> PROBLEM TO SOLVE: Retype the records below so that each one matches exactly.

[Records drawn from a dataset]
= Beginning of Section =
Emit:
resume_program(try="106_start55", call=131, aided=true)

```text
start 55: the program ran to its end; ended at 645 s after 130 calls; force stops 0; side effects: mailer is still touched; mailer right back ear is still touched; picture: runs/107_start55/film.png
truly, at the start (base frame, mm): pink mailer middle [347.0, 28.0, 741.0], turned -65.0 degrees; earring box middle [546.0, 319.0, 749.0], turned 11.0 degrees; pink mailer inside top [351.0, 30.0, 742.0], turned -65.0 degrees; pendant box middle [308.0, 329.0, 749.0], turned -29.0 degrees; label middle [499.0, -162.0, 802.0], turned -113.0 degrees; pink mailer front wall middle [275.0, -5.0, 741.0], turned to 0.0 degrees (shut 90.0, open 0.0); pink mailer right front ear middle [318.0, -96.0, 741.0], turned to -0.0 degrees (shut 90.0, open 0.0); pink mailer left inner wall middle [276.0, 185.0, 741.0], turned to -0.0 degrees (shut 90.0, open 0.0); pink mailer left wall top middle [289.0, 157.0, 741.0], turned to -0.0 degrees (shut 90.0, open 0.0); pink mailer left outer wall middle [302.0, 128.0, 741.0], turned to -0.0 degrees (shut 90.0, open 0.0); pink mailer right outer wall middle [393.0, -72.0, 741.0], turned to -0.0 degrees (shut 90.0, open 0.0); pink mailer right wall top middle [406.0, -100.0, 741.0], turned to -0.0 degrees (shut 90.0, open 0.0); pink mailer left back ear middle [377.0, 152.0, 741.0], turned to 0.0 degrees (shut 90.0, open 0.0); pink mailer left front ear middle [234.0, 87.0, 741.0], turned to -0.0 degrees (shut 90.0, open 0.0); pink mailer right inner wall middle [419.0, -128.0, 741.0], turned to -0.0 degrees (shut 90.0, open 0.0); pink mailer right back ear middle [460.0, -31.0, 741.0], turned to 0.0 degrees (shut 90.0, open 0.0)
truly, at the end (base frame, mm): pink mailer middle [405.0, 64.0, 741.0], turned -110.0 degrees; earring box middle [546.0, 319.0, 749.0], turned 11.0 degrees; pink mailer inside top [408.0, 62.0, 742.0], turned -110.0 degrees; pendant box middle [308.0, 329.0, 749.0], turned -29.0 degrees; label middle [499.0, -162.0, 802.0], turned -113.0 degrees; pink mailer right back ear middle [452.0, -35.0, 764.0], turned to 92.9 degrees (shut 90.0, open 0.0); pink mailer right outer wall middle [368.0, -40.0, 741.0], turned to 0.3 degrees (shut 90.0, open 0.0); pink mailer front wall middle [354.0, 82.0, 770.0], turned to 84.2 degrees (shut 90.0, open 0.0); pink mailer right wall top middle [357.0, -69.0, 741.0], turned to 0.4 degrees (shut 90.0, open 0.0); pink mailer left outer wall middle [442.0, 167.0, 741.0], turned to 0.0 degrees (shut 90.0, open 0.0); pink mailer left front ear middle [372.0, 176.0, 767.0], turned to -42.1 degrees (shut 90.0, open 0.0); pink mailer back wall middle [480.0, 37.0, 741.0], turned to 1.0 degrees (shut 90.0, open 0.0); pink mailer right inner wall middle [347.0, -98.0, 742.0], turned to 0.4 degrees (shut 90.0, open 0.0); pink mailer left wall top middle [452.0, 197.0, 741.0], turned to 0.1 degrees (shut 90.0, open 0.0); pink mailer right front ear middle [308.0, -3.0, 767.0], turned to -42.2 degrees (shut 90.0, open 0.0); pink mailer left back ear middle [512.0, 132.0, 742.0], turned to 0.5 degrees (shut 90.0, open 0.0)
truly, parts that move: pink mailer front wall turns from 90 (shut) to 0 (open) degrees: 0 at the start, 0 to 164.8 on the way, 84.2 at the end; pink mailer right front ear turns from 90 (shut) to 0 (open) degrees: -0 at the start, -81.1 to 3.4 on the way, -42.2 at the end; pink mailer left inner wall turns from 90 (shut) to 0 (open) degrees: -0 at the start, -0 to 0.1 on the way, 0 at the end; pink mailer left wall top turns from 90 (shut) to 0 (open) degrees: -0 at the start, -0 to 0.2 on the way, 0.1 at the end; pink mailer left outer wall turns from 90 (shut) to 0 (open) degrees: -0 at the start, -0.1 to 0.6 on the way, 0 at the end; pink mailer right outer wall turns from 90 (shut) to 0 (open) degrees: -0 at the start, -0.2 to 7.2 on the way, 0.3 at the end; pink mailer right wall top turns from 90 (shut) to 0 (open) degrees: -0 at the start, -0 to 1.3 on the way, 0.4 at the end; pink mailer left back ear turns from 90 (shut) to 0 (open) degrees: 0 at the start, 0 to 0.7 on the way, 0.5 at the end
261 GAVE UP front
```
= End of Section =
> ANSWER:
Emit:
resume_program(try="106_start55", call=131, aided=true)

```text
start 55: the program ran to its end; ended at 645 s after 130 calls; force stops 0; side effects: mailer is still touched; mailer right back ear is still touched; picture: runs/107_start55/film.png
truly, at the start (base frame, mm): pink mailer middle [347.0, 28.0, 741.0], turned -65.0 degrees; earring box middle [546.0, 319.0, 749.0], turned 11.0 degrees; pink mailer inside top [351.0, 30.0, 742.0], turned -65.0 degrees; pendant box middle [308.0, 329.0, 749.0], turned -29.0 degrees; label middle [499.0, -162.0, 802.0], turned -113.0 degrees; pink mailer front wall middle [275.0, -5.0, 741.0], turned to 0.0 degrees (shut 90.0, open 0.0); pink mailer right front ear middle [318.0, -96.0, 741.0], turned to -0.0 degrees (shut 90.0, open 0.0); pink mailer left inner wall middle [276.0, 185.0, 741.0], turned to -0.0 degrees (shut 90.0, open 0.0); pink mailer left wall top middle [289.0, 157.0, 741.0], turned to -0.0 degrees (shut 90.0, open 0.0); pink mailer left outer wall middle [302.0, 128.0, 741.0], turned to -0.0 degrees (shut 90.0, open 0.0); pink mailer right outer wall middle [393.0, -72.0, 741.0], turned to -0.0 degrees (shut 90.0, open 0.0); pink mailer right wall top middle [406.0, -100.0, 741.0], turned to -0.0 degrees (shut 90.0, open 0.0); pink mailer left back ear middle [377.0, 152.0, 741.0], turned to 0.0 degrees (shut 90.0, open 0.0); pink mailer left front ear middle [234.0, 87.0, 741.0], turned to -0.0 degrees (shut 90.0, open 0.0); pink mailer right inner wall middle [419.0, -128.0, 741.0], turned to -0.0 degrees (shut 90.0, open 0.0); pink mailer right back ear middle [460.0, -31.0, 741.0], turned to 0.0 degrees (shut 90.0, open 0.0)
truly, at the end (base frame, mm): pink mailer middle [405.0, 64.0, 741.0], turned -110.0 degrees; earring box middle [546.0, 319.0, 749.0], turned 11.0 degrees; pink mailer inside top [408.0, 62.0, 742.0], turned -110.0 degrees; pendant box middle [308.0, 329.0, 749.0], turned -29.0 degrees; label middle [499.0, -162.0, 802.0], turned -113.0 degrees; pink mailer right back ear middle [452.0, -35.0, 764.0], turned to 92.9 degrees (shut 90.0, open 0.0); pink mailer right outer wall middle [368.0, -40.0, 741.0], turned to 0.3 degrees (shut 90.0, open 0.0); pink mailer front wall middle [354.0, 82.0, 770.0], turned to 84.2 degrees (shut 90.0, open 0.0); pink mailer right wall top middle [357.0, -69.0, 741.0], turned to 0.4 degrees (shut 90.0, open 0.0); pink mailer left outer wall middle [442.0, 167.0, 741.0], turned to 0.0 degrees (shut 90.0, open 0.0); pink mailer left front ear middle [372.0, 176.0, 767.0], turned to -42.1 degrees (shut 90.0, open 0.0); pink mailer back wall middle [480.0, 37.0, 741.0], turned to 1.0 degrees (shut 90.0, open 0.0); pink mailer right inner wall middle [347.0, -98.0, 742.0], turned to 0.4 degrees (shut 90.0, open 0.0); pink mailer left wall top middle [452.0, 197.0, 741.0], turned to 0.1 degrees (shut 90.0, open 0.0); pink mailer right front ear middle [308.0, -3.0, 767.0], turned to -42.2 degrees (shut 90.0, open 0.0); pink mailer left back ear middle [512.0, 132.0, 742.0], turned to 0.5 degrees (shut 90.0, open 0.0)
truly, parts that move: pink mailer front wall turns from 90 (shut) to 0 (open) degrees: 0 at the start, 0 to 164.8 on the way, 84.2 at the end; pink mailer right front ear turns from 90 (shut) to 0 (open) degrees: -0 at the start, -81.1 to 3.4 on the way, -42.2 at the end; pink mailer left inner wall turns from 90 (shut) to 0 (open) degrees: -0 at the start, -0 to 0.1 on the way, 0 at the end; pink mailer left wall top turns from 90 (shut) to 0 (open) degrees: -0 at the start, -0 to 0.2 on the way, 0.1 at the end; pink mailer left outer wall turns from 90 (shut) to 0 (open) degrees: -0 at the start, -0.1 to 0.6 on the way, 0 at the end; pink mailer right outer wall turns from 90 (shut) to 0 (open) degrees: -0 at the start, -0.2 to 7.2 on the way, 0.3 at the end; pink mailer right wall top turns from 90 (shut) to 0 (open) degrees: -0 at the start, -0 to 1.3 on the way, 0.4 at the end; pink mailer left back ear turns from 90 (shut) to 0 (open) degrees: 0 at the start, 0 to 0.7 on the way, 0.5 at the end
261 GAVE UP front
```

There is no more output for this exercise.